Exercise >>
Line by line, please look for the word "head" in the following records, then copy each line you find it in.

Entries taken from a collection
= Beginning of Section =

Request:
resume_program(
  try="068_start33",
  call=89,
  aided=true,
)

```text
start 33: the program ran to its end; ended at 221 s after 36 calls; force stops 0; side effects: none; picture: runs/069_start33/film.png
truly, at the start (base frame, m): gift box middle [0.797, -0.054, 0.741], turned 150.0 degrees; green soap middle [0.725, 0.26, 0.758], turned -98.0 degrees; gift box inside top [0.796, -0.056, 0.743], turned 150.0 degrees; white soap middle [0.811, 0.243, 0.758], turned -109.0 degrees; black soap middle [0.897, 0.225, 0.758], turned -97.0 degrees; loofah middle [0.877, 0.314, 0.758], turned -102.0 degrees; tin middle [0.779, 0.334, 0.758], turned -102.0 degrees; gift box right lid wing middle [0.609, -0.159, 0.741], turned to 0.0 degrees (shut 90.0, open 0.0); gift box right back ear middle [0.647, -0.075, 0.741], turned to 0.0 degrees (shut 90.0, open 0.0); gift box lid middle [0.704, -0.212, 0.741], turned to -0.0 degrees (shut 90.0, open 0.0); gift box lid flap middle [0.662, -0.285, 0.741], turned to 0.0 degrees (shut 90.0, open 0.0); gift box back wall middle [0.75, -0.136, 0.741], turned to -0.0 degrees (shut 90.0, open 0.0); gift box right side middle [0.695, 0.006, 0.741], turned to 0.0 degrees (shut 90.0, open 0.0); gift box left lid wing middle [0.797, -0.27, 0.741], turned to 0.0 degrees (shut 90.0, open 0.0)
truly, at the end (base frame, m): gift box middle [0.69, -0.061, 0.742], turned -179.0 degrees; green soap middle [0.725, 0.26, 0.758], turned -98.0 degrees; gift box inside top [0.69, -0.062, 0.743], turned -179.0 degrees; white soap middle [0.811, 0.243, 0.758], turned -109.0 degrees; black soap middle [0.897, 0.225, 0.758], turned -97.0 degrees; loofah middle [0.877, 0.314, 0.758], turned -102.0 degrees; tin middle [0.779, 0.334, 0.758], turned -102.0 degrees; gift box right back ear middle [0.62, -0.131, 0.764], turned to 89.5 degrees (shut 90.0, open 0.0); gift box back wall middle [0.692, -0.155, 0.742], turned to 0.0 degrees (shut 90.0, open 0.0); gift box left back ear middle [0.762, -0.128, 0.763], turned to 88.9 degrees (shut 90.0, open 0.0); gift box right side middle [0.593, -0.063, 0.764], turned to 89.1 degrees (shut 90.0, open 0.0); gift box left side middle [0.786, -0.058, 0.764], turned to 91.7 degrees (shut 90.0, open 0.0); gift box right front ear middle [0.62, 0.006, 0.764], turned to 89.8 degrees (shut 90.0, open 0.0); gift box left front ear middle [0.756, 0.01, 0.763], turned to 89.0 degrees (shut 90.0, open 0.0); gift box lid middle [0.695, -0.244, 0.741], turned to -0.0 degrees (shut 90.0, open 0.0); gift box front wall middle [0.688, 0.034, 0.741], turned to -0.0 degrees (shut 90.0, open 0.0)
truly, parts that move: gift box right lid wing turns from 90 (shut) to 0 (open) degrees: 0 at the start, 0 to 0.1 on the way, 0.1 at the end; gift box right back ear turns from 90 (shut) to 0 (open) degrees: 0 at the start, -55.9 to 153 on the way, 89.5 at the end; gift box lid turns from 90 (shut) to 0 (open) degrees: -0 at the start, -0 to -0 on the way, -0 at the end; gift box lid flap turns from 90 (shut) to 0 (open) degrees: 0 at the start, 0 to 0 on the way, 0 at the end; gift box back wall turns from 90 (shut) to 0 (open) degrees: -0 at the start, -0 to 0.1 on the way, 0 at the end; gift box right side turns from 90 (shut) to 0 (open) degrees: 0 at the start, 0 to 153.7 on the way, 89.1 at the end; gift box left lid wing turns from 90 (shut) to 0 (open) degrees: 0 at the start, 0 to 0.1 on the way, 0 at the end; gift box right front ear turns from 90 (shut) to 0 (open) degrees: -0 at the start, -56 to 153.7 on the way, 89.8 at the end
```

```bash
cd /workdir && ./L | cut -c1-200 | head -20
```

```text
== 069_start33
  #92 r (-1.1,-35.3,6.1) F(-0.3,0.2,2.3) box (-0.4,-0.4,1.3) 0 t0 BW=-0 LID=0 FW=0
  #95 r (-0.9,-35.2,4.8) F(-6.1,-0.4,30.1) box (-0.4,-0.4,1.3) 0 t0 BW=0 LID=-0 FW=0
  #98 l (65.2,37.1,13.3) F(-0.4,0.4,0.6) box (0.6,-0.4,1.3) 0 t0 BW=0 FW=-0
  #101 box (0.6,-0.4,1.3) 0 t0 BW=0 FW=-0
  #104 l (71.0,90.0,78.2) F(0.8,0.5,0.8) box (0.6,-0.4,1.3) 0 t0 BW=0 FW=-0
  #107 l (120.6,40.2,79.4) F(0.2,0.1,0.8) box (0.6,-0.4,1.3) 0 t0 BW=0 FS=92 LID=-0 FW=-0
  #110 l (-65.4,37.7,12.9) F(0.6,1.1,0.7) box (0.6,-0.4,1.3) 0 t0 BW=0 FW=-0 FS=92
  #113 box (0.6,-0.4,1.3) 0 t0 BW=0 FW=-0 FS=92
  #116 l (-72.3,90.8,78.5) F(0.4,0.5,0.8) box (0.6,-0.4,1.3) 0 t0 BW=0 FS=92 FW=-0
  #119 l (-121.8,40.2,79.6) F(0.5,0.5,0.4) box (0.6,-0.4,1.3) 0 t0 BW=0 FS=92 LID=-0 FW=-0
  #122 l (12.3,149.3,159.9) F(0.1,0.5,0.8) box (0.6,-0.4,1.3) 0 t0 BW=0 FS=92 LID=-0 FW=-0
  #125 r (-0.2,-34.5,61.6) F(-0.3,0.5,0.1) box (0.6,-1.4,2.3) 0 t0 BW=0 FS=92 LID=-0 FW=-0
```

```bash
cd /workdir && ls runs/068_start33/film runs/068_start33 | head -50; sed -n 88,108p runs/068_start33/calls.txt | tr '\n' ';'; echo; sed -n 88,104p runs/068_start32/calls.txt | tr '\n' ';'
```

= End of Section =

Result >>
cd /workdir && ./L | cut -c1-200 | head -20
cd /workdir && ls runs/068_start33/film runs/068_start33 | head -50; sed -n 88,108p runs/068_start33/calls.txt | tr '\n' ';'; echo; sed -n 88,104p runs/068_start32/calls.txt | tr '\n' ';'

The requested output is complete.